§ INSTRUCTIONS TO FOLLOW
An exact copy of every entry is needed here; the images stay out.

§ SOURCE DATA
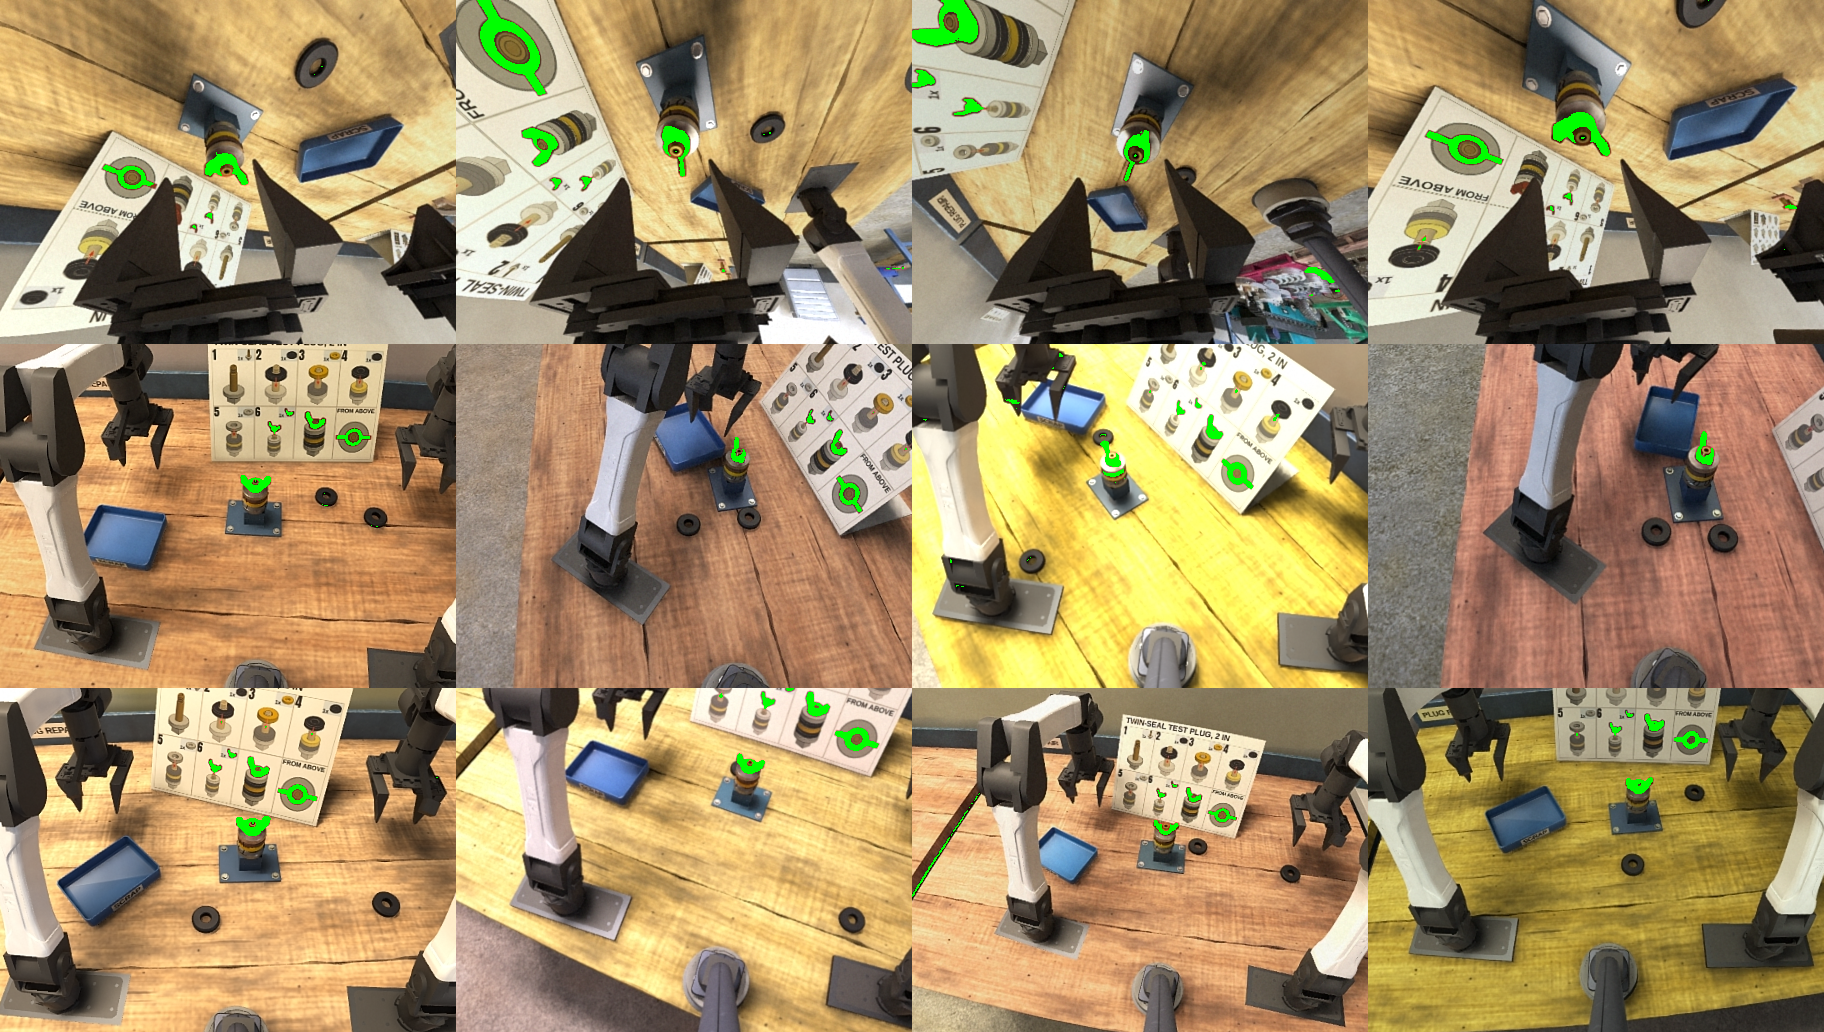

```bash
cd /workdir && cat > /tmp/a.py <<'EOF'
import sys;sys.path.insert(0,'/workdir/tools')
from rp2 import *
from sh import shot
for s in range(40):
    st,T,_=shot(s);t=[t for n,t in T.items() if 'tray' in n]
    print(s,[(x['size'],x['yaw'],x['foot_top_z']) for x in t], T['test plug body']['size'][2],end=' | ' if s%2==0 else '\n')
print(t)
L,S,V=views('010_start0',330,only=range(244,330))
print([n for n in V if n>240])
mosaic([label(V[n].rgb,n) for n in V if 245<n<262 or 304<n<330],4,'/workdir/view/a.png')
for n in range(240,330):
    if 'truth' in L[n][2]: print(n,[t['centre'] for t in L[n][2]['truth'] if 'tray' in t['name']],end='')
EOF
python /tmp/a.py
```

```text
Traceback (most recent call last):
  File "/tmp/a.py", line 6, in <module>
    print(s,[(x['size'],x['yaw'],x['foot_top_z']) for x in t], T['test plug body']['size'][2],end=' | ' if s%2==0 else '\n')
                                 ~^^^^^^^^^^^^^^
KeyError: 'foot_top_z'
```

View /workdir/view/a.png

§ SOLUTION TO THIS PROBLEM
```bash
cd /workdir && cat > /tmp/a.py <<'EOF'
import sys;sys.path.insert(0,'/workdir/tools')
from rp2 import *
from sh import shot
for s in range(40):
    st,T,_=shot(s);t=[t for n,t in T.items() if 'tray' in n]
    print(s,[(x['size'],x['yaw'],x['foot_top_z']) for x in t], T['test plug body']['size'][2],end=' | ' if s%2==0 else '\n')
print(t)
L,S,V=views('010_start0',330,only=range(244,330))
print([n for n in V if n>240])
mosaic([label(V[n].rgb,n) for n in V if 245<n<262 or 304<n<330],4,'/workdir/view/a.png')
for n in range(240,330):
    if 'truth' in L[n][2]: print(n,[t['centre'] for t in L[n][2]['truth'] if 'tray' in t['name']],end='')
EOF
python /tmp/a.py
```

```text
Traceback (most recent call last):
  File "/tmp/a.py", line 6, in <module>
    print(s,[(x['size'],x['yaw'],x['foot_top_z']) for x in t], T['test plug body']['size'][2],end=' | ' if s%2==0 else '\n')
                                 ~^^^^^^^^^^^^^^
KeyError: 'foot_top_z'
```

View /workdir/view/a.png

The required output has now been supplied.